In recognition of the growing importance of the not-for-profit sector, governments have paid close attention in recent years and taken initiatives to facilitate their positive development.
This has occurred internationally. In the US, the trend in government approach to NFPs has been to encourage social enterprise and innovation but with little direct intervention by the state, and with most policy development coming out of social innovation and academic centres and think-tanks.

In the U.K., the Blair and Brown governments have actively provided incentives for social innovation, and it is a specific policy focus, with the Treasury taking an active role to develop the ‘Third Sector’ as part of overall economic development.

In Australia there are different approaches to understanding and coordinating policy and research to understand and encourage social innovation via the NFP sector. There is a mix of policy development by some leading NFPs, from a small number of academic centres and units, and from collaborations between business and some NFPs.

Over the past decade in Australia, there have been important taxation initiatives to support cultural gifts, enable the spread of years available for tax deductibility to eligible organisations and make minor benefits provisions in taxation legislation friendlier to fundraising.

A further significant initiative was developing ‘prescribed private funds’ which enabled friends, individuals, and businesses with greater flexibility to start their own trust funds for philanthropic purposes.

The Australian Government has also taken initiatives to support work-place giving, has sponsored research such as the 2005 Giving Australia Report and the 2007 study, Corporate Community Investment in Australia. Partnerships between business and NFP organisations were encouraged through best practice awards, toolkits for small and medium enterprises, and support for capacity building organisation Nonprofit Australia.

A major initiative has been the matched funding endowment of the Centre For Social Impact, initially a partnership between the business schools of the Universities of New South Wales, Melbourne and Swinburne, but with the intention of including others.

Its purpose is to provide national leadership in research and professional development in NFP management and corporate social engagement.

Initiated as a recommendation of the then Prime Minister’s Community Business Partnership, this has been well received across all sectors and enjoys strong bipartisan support, as evidenced by the Deputy Prime Minister, Julia Gillard (2008), who said:

[This is] a Centre which can bring together research, teaching and cross-sector partnerships to create positive social impact at the intersections between government, business and community life. I am confident that the centre will be a great source of answers and of practical initiatives.

In Australia, the role of government in fostering business community partnerships is greatest at the federal level, with government generally seeing itself playing a large role fostering development of the NFP sector, and seeing business having a part in this. There are also various State Government initiatives, though these are uncoordinated nationally.

The Rudd Government has continued this in its early days, including initiating developments within the framework of its ‘Social Inclusion’ agenda.

In February 2008 the Prime Minister announced formation of a Social Inclusion Committee of Cabinet, chaired by himself, with the Deputy Prime Minister as Deputy Chair, and including Senator Ursula Stephens, Parliamentary Secretary for Social Inclusion and The Voluntary Sector. The Government also appointed an Australian Social Inclusion Board to advise it on new ways to deal with social disadvantage.
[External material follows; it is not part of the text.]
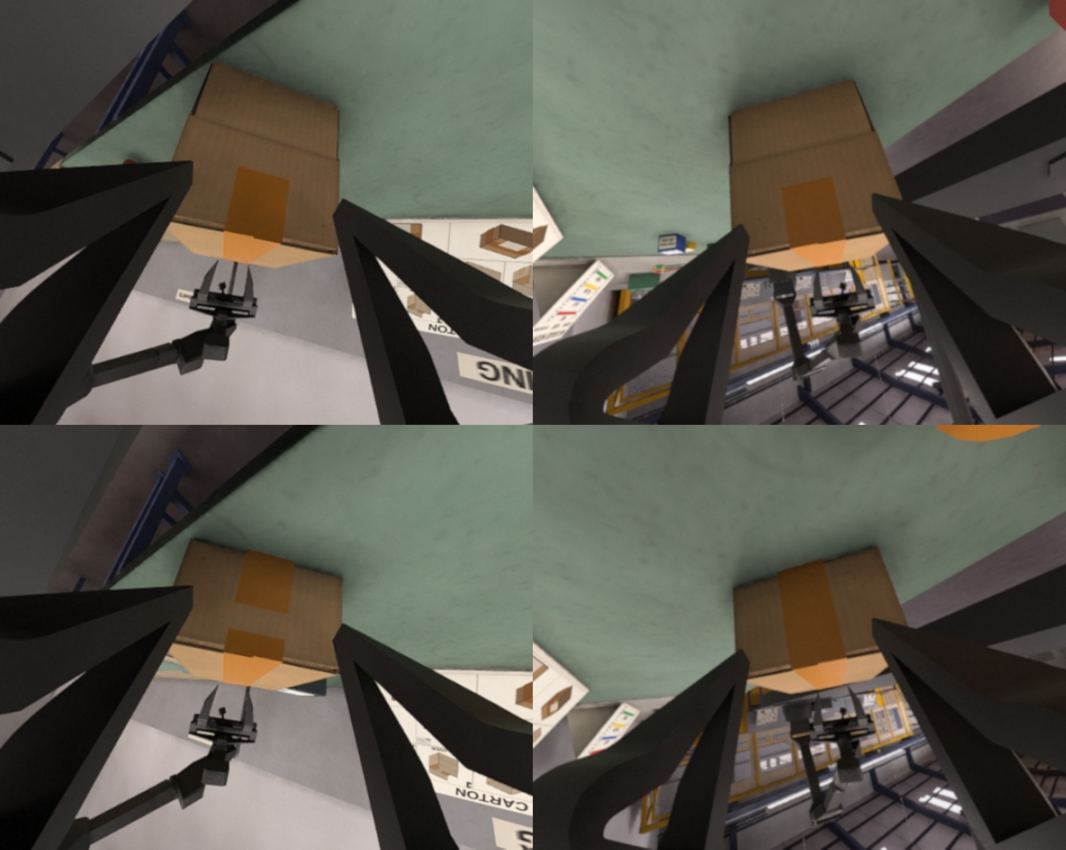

Parallel initiatives have been pursued by the Australian Government to explore aspects of the NFP sector and issues affecting it. These include a reference to the Productivity Commission to consider what tools might be available to measure the contribution of the NFP sector, and the inclusion of the sector for consideration in its broad review of the taxation system. The Senate Economics Committee is also inquiring into disclosure regimes and regulation of the sector.

The Australian Government also committed itself to a ‘National Compact’ with the NFP sector although its nature and scope is under review and subject to input from a broad consultation with stakeholders.

State governments have also shown a deeper interest in the sector in recent years.

The Victorian government has sponsored two reviews, one led by Professor Allan Fels AO, to advise on ‘Stronger Community Organisations’, and a ‘Review of Not-For-Profit Regulation’ by the State Services Authority.

In response to these reports the Premier of Victoria announced a twenty-five point action plan, which includes reducing regulatory burdens and supporting inter-governmental collaboration and reform, assisting fundraising, simplifying service agreements and grant processes, and supporting innovation, capacity building and dialogue with the various levels of government.

Amongst other state government initiatives is the creation by the South Australian Government of the Australian Centre for Social Innovation to explore and facilitate innovative and collaborative approaches to community issues.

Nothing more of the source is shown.